On Snobs and Sauvignon Blanc

Voss
I’m a sucker for bomb throwers. That’s probably why I really liked reading Mike Steinberger’s article on Slate today entitled, "White Lies: Why Sauvignon Blanc is Overrated"

"Simply put, the grape (Sauvignon Blanc) is a dud, producing chirpy little wines wholly
devoid of complexity and depth, the very qualities that make wine
interesting and worth savoring. For years, this offensively inoffensive
grape has escaped criticism while chardonnay and merlot have been scorned. The free ride ends here."

Of course he’s wrong about Sauvignon Blanc, and I suspect he knows he is. But that’s not the point. Steinberger’s bomb is thrown with such aplomb and with just enough categorical statements that he clearly is looking for a response.

"Astonishingly, there are people, among them some wine writers, who
contend that sauvignon blanc creates wines of great character and
verve. I’d love to know which sauvignon blancs they’ve been drinking. I
taste dozens each year, and character and verve are two qualities most
of them sorely lack. Sure, they tend to have distinctive bouquets, with
heady aromas of grass, citrus, gooseberry, gunflint, and chalk—or some
combination thereof. But this excitement is reserved for the nose; all
the mouth gets is a limp, lemony liquid that grows progressively more
boring with each sip. Sauvignon blancs almost never evolve in the
glass—they simply fill the space."

It would be way to predictable to remind Mike about Mondavi To-Kalon I-Block, Rochioli’s Reserve, Voss’ great efforts, the Fume Blanc of Dry Creek Vineyards or any number of Sauvignon Blancs that deliver not just fine aromas, but wonderfully interesting and satisfying flavor. So I won’t.

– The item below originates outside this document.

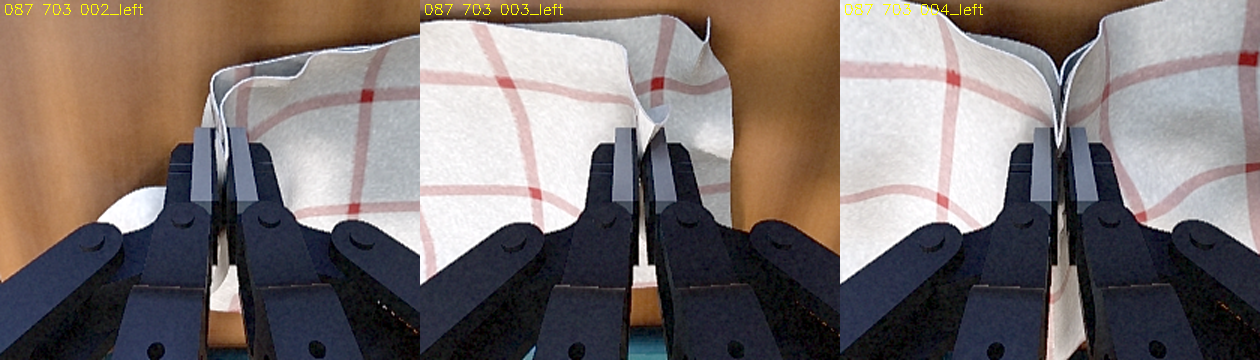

Instead, I’ll note that Mike’s article did what it was supposed to do: it generated lots of passionate and considered comments. The type that intrigue me most are those that accuse him of "snobbery:

"I don’t know about Sauvignon Blanc, but I do know for sure one thing
that is overrated by far: pretensions of wine snobbery. Who cares?"

It should be noted that criticism, literary criticism, which Mike is engaging in, is no really about being a snob, though a certain amount of discernment (snobbery) is necessary to be a good critic. To accuse a critic of being a snob for voicing their opinion is like criticizing a football coach for developing a game plan: That’s what they do. And they either do it well or they don’t. Mike does it well.


7 Responses

  1. Fredric Koeppel - April 18, 2006

    Excuse me for thinking that Sancerre can be a great wine!

  2. Catherine Granger - April 18, 2006

    It looks like Mike Steinberger forgets to eat while he is drinking. Sauvignon Blanc, when fresh and crisp, is a wonderful food-friendly wine, and enhances the flavors of any crab, lobster, oysters, etc.
    With a more complex fare, why not try a Graves?

  3. Bradley - April 18, 2006

    I find it odd that anyone would choose to denigrate an entire grape varietal. There are great sauvignons made and there are poor ones. To say otherwise is to throw a bomb (like this Mike fellow does)to provoke some rhetoric. Reminds me of the business owner who hired his own protesters to march out front of his store to get in the newspapers and tv news. I hear this kind of stuff all the time from people who are just learning about wine. They fall in love with a couple varieties or a house or a country and plateau there for a while, waiting for their palate to catch up. Probably not Mike, though.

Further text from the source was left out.